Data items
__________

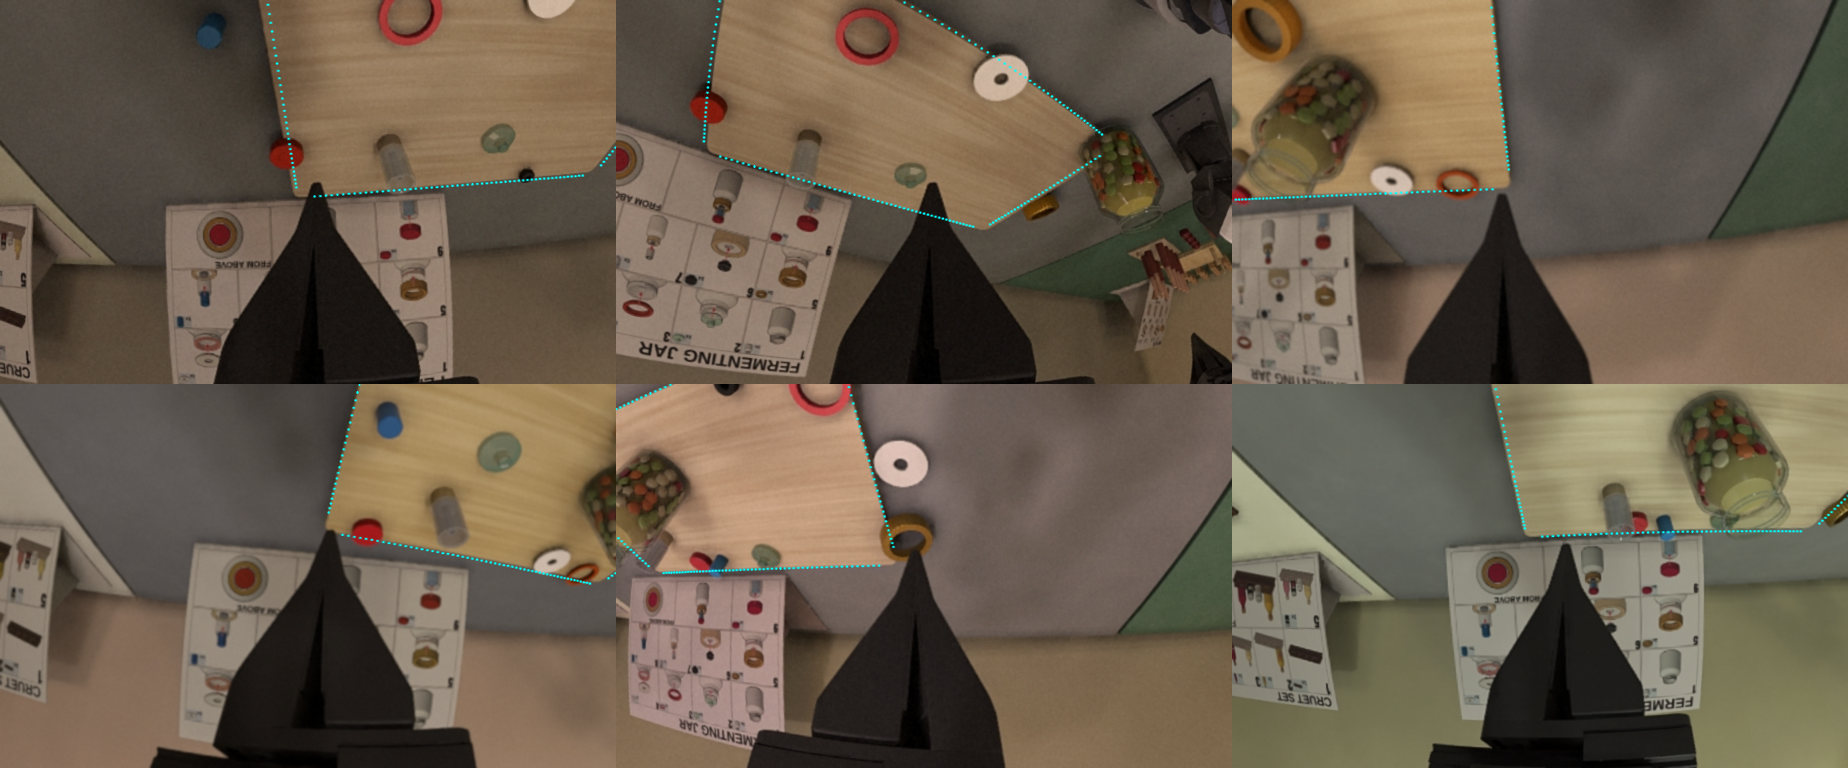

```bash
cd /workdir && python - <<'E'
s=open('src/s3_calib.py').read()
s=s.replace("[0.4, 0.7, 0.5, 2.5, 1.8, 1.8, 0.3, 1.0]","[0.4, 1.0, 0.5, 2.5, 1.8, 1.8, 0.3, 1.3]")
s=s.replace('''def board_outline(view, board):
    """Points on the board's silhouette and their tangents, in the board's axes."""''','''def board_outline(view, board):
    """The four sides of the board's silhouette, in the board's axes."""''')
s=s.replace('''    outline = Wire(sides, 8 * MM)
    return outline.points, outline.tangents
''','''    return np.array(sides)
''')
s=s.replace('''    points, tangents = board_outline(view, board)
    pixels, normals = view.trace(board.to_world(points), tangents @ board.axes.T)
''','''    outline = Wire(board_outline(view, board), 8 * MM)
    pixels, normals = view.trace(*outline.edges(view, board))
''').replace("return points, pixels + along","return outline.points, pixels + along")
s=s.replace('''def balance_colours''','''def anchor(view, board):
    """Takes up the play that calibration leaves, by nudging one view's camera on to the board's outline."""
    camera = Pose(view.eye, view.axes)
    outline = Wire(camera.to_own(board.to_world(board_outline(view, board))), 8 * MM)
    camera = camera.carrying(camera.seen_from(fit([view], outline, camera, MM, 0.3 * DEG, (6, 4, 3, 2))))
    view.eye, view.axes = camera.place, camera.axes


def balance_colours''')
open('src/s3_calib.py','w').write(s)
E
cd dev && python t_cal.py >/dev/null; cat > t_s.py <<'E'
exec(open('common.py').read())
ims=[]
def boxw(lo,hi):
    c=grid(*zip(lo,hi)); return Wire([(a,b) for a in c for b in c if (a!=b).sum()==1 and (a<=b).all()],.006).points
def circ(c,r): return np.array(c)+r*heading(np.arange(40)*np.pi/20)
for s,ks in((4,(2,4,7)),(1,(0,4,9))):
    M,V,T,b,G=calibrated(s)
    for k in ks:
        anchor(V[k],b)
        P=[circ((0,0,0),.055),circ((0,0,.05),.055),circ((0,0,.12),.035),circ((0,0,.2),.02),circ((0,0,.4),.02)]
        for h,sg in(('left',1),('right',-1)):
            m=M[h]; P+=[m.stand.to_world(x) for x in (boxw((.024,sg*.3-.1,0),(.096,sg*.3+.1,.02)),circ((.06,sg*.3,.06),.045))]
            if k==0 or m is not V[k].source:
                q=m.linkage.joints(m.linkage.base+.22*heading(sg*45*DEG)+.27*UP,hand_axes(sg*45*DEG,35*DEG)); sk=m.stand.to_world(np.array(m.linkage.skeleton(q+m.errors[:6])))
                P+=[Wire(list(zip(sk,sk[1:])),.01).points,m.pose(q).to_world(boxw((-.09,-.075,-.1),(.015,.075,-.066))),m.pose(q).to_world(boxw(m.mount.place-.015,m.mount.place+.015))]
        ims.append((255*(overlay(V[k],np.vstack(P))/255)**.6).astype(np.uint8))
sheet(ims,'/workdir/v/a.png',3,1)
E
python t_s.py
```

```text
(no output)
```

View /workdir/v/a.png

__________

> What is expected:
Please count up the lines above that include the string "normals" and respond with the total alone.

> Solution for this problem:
2